The NCLT in its Order cited the well-recognized rules outlined in the landmark case of Miheer Mafatlal v. Mafatlal Industries Limited, in which it was held that the NCLT is only permitted to interfere with the commercial wisdom of the shareholders and creditors who have approved a scheme only if that scheme is, ‘unconscionable, illegal, unfair, or unjust to the class of shareholders or creditors for whom it is intended‘. The NCLT observed that the petitioners had failed to prove the legal requirement set out in the above landmark case and therefore the NCLT did not feel the need to intervene in respect of certain terms of the merger scheme, such as the non-compete clause, especially since the scheme had already received support from the requisite majority of shareholders and creditors.

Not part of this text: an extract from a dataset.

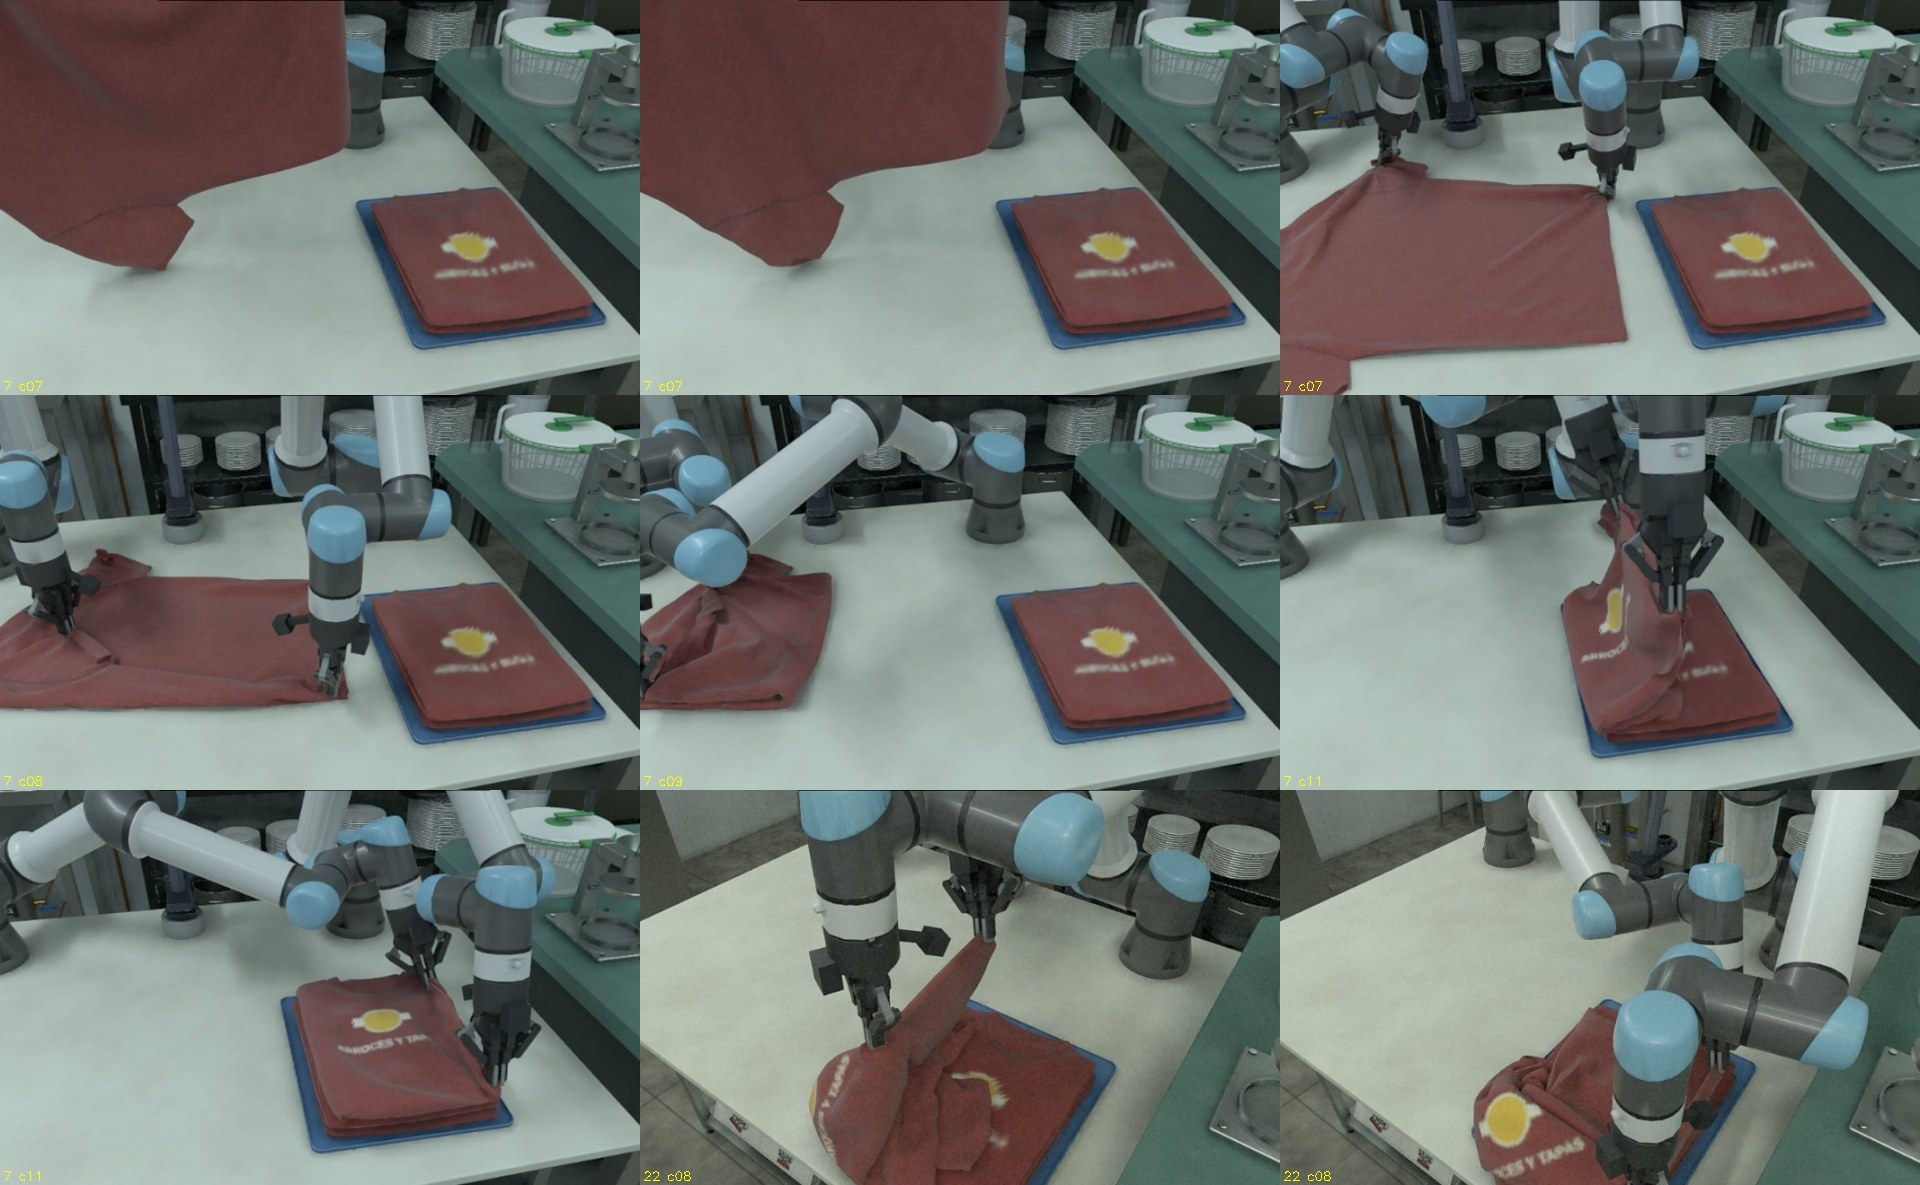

The second principal contention that was raised before the NCLT was with respect to the appointment of Mr. Punit Goenka as Managing Director and CEO for 5 (five) years of the resulting entity. This objection as placed before the NCLT in light of an interim order of the Securities Exchange Board of India (“SEBI“) prohibiting Mr. Goenka from holding a position of a director in any publicly traded company. The NCLT observed that since the merger scheme had been approved by the boards of Zee and Sony much before the SEBI order, the NCLT left it to the boards of the Zee and Sony to review the nomination of Mr. Goenka as Managing Director and CEO of the resulting entity.
While the merger scheme has now been approved by NCLT, the merged entity is required make the requisite filings with the Registrar of Companies within 30 (thirty) days of NCLT approval. It will then also need to receive the approval of the Ministry of Information and Broadcasting.